Publié le 28 novembre 2025
Les cris de « Papa Leo » et « Viva il Papa » (Vive le pape) ont résonné dans toute la cathédrale du Saint-Esprit d'Istanbul, accompagnés d'acclamations et d'applaudissements enthousiastes, alors que le pape Léon XIV est arrivé pour commencer son premier voyage en Turquie.
Le pape a dirigé un service de prière avec le clergé catholique turc et les religieuses avant de se tourner vers l'objectif principal de sa visite : la première de son pontificat. Il marquera le 1 700e anniversaire d’un moment charnière dans le christianisme : le Concile de Nicée en 325 après J.-C., où les évêques ont formulé le Credo de Nicée, une déclaration de foi encore récitée par des millions de chrétiens dans le monde. Le credo professe la croyance en un Dieu unique, reconnaît Jésus comme le fils humain de Dieu et le Saint-Esprit comme une personne égale dans la Trinité.
Ce concile historique a eu lieu alors que les Églises orientales et occidentales restaient unifiées, bien avant que le Grand Schisme de 1054 ne les divise principalement sur l'autorité papale. Néanmoins, le Symbole de Nicée continue d'être adopté par les confessions catholiques, orthodoxes et protestantes les plus traditionnelles, constituant un rare point de consensus et le credo le plus universellement accepté dans la chrétienté.
Par conséquent, célébrer ses origines représente une étape importante dans les efforts déployés depuis des siècles pour réunifier le christianisme.
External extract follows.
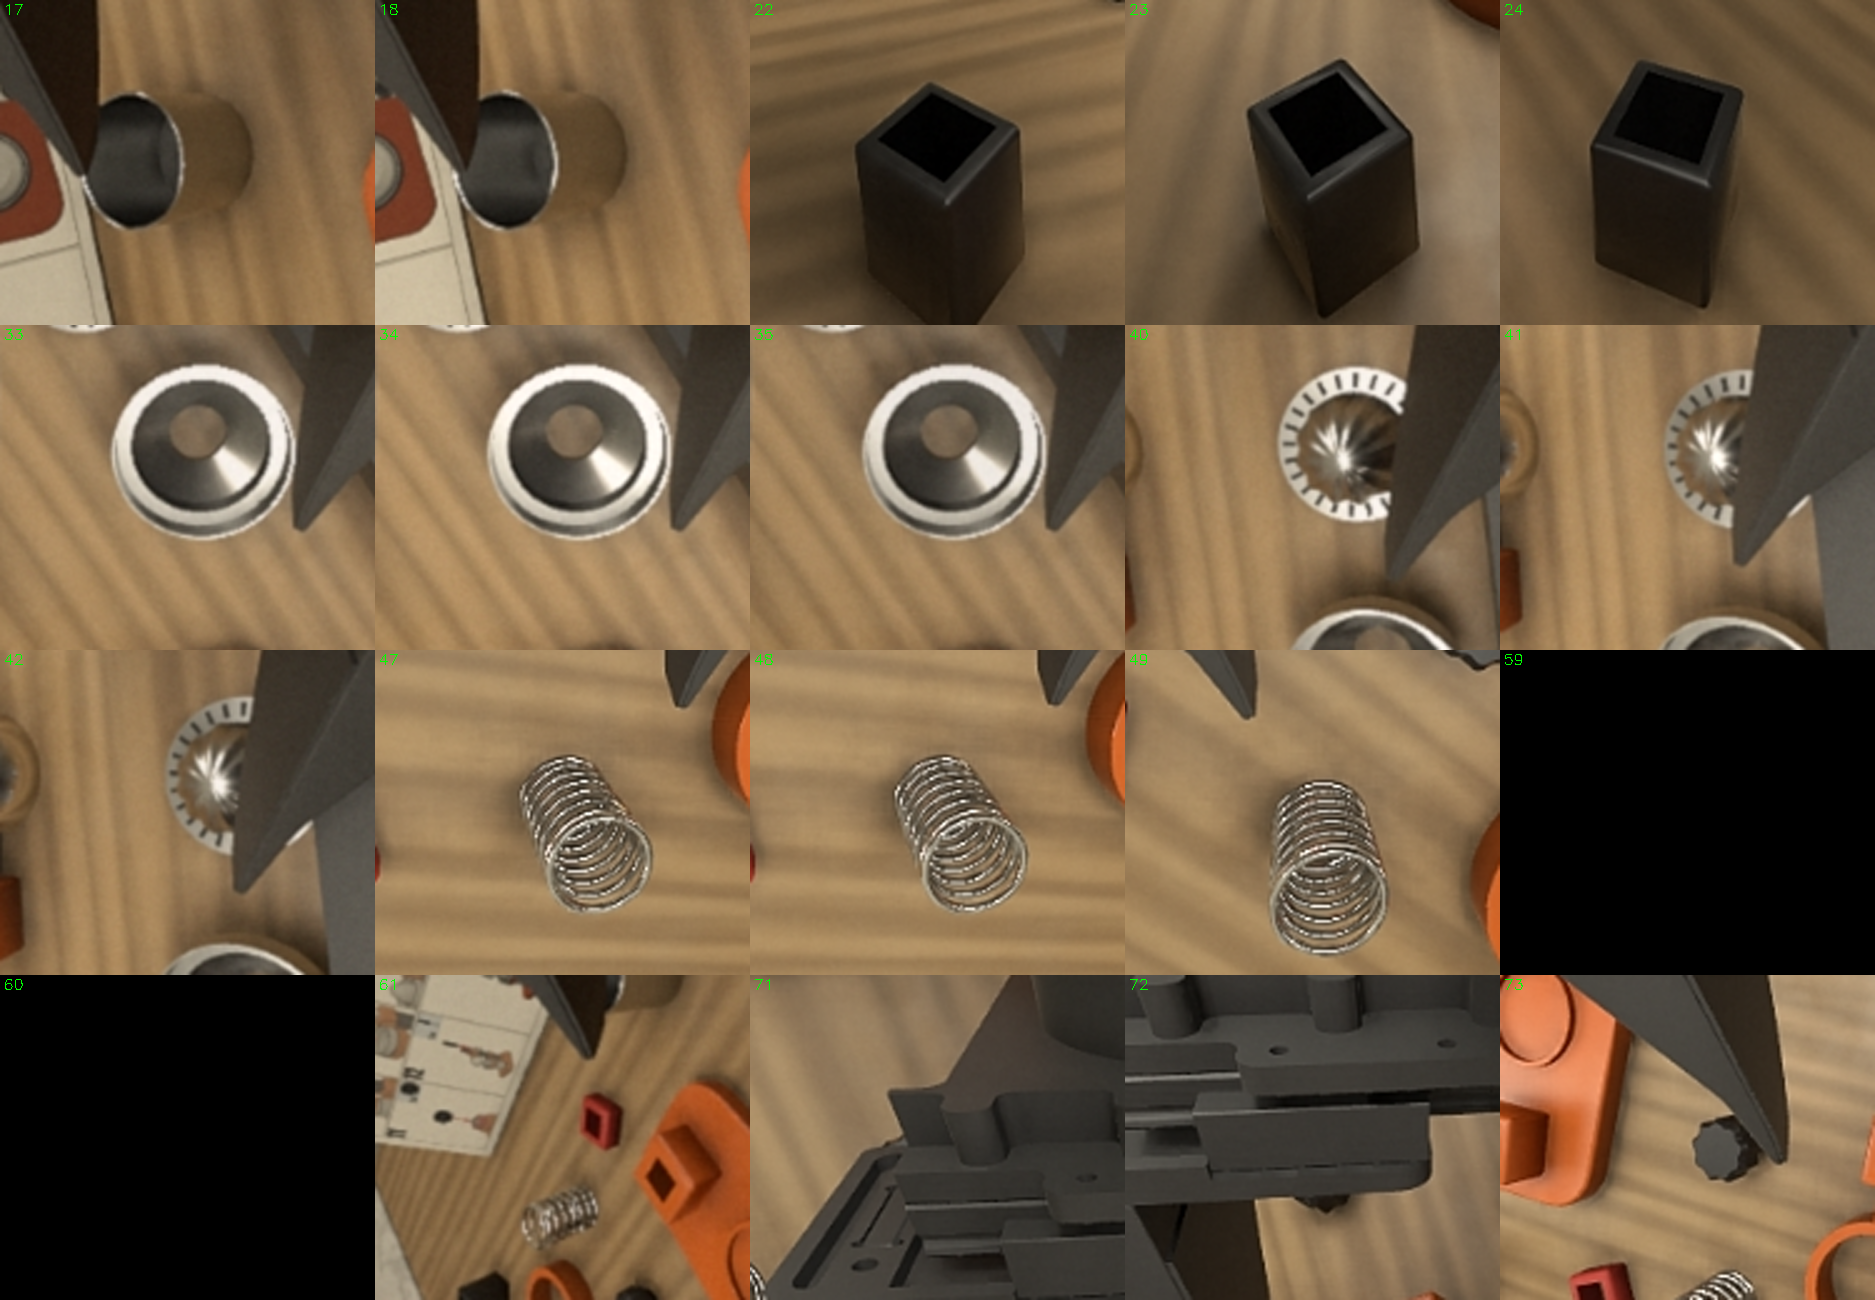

S'adressant à la congrégation à la cathédrale, Léon a souligné que le credo n'était pas simplement une déclaration doctrinale mais le « noyau essentiel de la foi chrétienne ».
« Son développement est donc organique, semblable à celui d’une réalité vivante, mettant progressivement en lumière et exprimant plus pleinement le cœur essentiel de la foi », a-t-il déclaré.
Leo est arrivé en Turquie jeudi, promouvant un message de paix lors de sa rencontre avec le président turc Recep Tayyip Erdogan. Il portera ce même message au Liban dimanche lors de la deuxième et dernière étape de son voyage en tant que premier pape américain de l'histoire.
Lors du service religieux de mardi, Leo a encouragé la petite communauté catholique de Turkiye, qui compte environ 33 000 personnes dans une nation à majorité musulmane sunnite de 85 millions d'habitants. Il a particulièrement salué l'action de l'Église auprès des migrants et des nouveaux arrivants.
« La logique de la petitesse est la véritable force de l'Église », leur a dit Leo en anglais. « La présence importante de migrants et de réfugiés dans ce pays pose à l'Église le défi d'accueillir et de servir certaines des personnes les plus vulnérables. »
Son message a trouvé un fort écho auprès de la foule diversifiée rassemblée à l'extérieur, reflétant le caractère multinational de l'Église catholique de Turquie.
« De tout mon cœur, je suis si heureuse », a déclaré Debora Martina Da Silva, étudiante en sciences politiques de Guinée-Bissau.
Mateusz Zajdecki, 21 ans, originaire de Szczecin, en Pologne, a reconnu l'importance œcuménique de la visite de Léon.
« Je pense qu'il est important que la Turquie soit unie autour d'une même table, la table eucharistique, et qu'elle prie ensemble un seul Père qui est aux cieux », a déclaré Zajdecki.